Cinco siglos de un conflicto no resuelto



Por Jorge Pinto, Premio Nacional de Historia 2012 / Académico de la Universidad Católica de Temuco

En las últimas semanas, la relación del Estado con las comunidades mapuche alcanzó extrema violencia. Sin embargo, no es un fenómeno nuevo, ha cruzado la historia de la región, desde el siglo XVI hasta el 2020. Es más, podríamos distinguir cuatro fases que lo dejan en evidencia. La primera corresponde al siglo XVI. La invasión española, resistida por el mapuche, provocó una de las fases más violentas, generando un desgaste a la naciente colonia y la población mapuche, que las impulsó a buscar una forma de superarla, dando inicio a una segunda fase a partir de 1640, que privilegió la paz garantizada por los parlamentos hispano-mapuches, sustentada en el diálogo.
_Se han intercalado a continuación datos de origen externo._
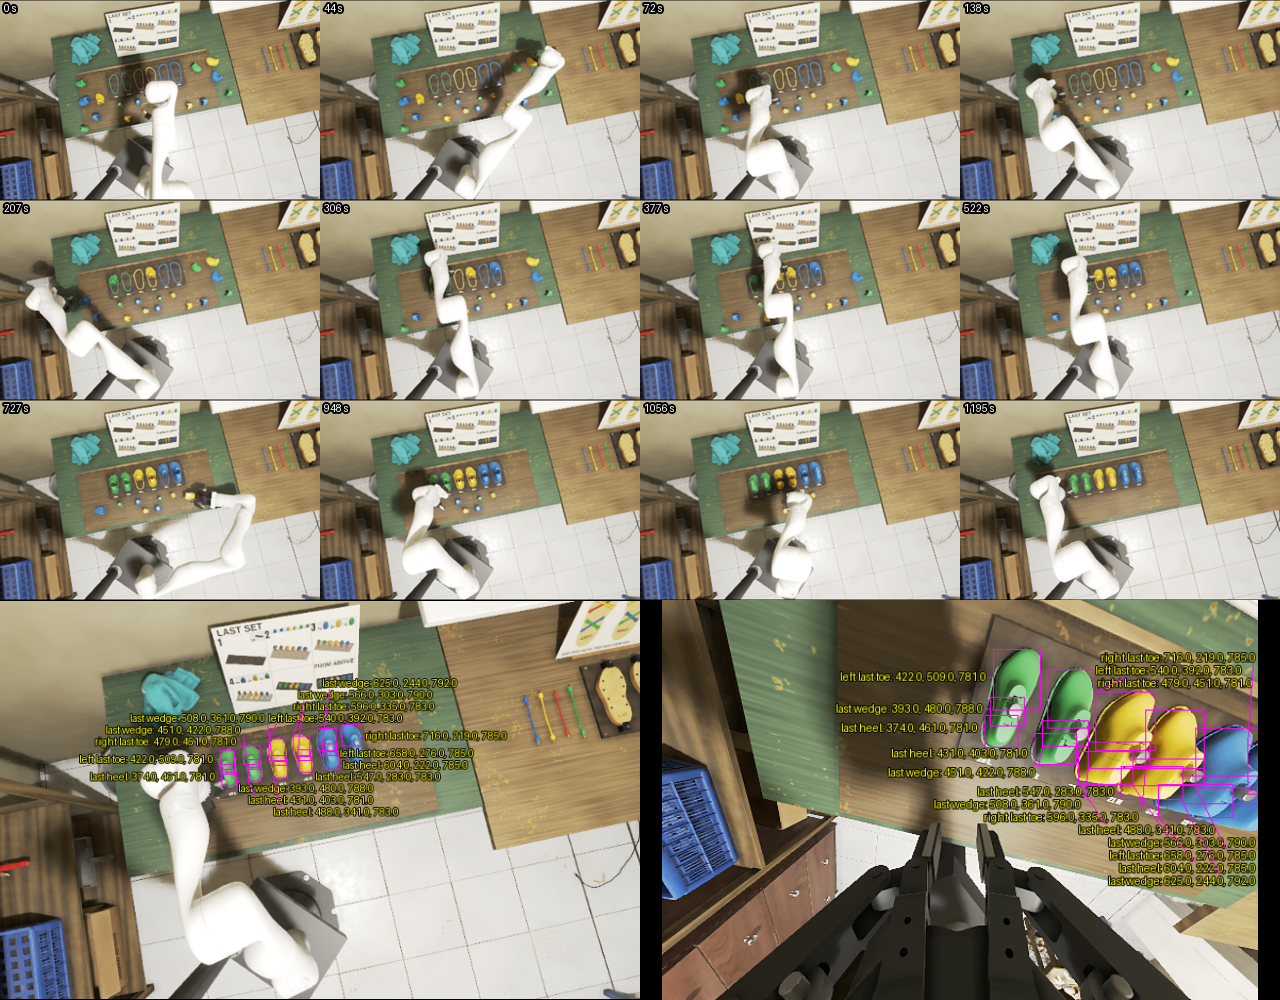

Esta fase fue rota por el Estado cuando invadió la región a mediados del siglo XIX, con una violencia que buscó exterminar al mapuche o integrarlo forzosamente a la “chilenidad”. Amparó abusos, injusticias, robo de tierras, discriminaciones y empobrecimiento que causaron enorme daño al pueblo mapuche. Las heridas que dejó el Estado aún no cicatrizan y eso explica su ira acumulada. Finalmente, la llegada de las empresas nacionales y multinacionales generaron una tercera invasión, con daños irreparables al territorio que tanto respetan los mapuches.

Nuestro Estado ha sido exitoso en diversos planos; pero en otros ha fracasado, uno de los cuales es el actual conflicto que afecta a La Araucanía. En primer lugar, por el daño provocado en el siglo XIX; en segundo lugar, por su incapacidad para contenerlo más adelante; en tercer lugar, por haber ocultado esta historia y, por último, por no haber logrado conformar una identidad regional, cuya mayor riqueza radica en su diversidad, con respeto a sus identidades y derecho a vivir bajo un Estado plurinacional, multicultural y con el derecho a la autonomía de la población que luchó por su libertad por “la razón o la fuerza”. Es penoso que durante largo tiempo la historia, la educación y la clase política, hayan sido cómplices de esta situación, reparada estas últimas décadas por el surgimiento de las nuevas generaciones de historiadores, educadores, un cierto sector de la clase política y, sobre todo, la emergencia de una joven generación de historiadores, intelectuales y dirigentes mapuche, hombres y mujeres. Todas y todos han seguido la huella de los viejos lonkos, poetisas, poetas, novelistas y ensayistas que denunciaron lo que ocurría en La Araucanía desde que llegó el Estado.

El pasado no se puede cambiar; pero, podemos construir un futuro mejor. Para eso se requiere, en mi opinión, dos condiciones. La primera es establecer un diálogo diferente; y, la segunda, confiar en las capacidades de los líderes regionales, huincas y mapuches. Debemos tener conciencia que nuestros problemas no se resolverán en Santiago, que las comisiones que se constituyen en la capital no han dado resultado alguno. Por distantes que sean las posiciones del empresariado regional, las organizaciones mapuche más radicalizadas y los chilenos, debemos acercarnos, dialogar de frente, con nuestras verdades, ira acumulada y resentimientos, para ceder y ganar juntos. Solo así, el mundo seguirá siendo ancho, pero no ajeno para todos, y los mapuches podrán dejar de ser los hijos del viento, obligados a emigrar o a vivir en la pobreza. Los llamados de la Iglesia Católica a través de su obispo, Monseñor Héctor Vargas, de la Conferencia Episcopal; de las iglesias evangélicas por las expresiones del obispo Esteban Fonseca y los líderes mapuche como Héctor Llaitul, Isolde Reuque, Aucán Huilcamán, José Santos Millao, Elicura Chihuailaf y los voceros de los actuales presos mapuche, sumadas a tantas otras voces regionales, abren las puertas a la esperanza.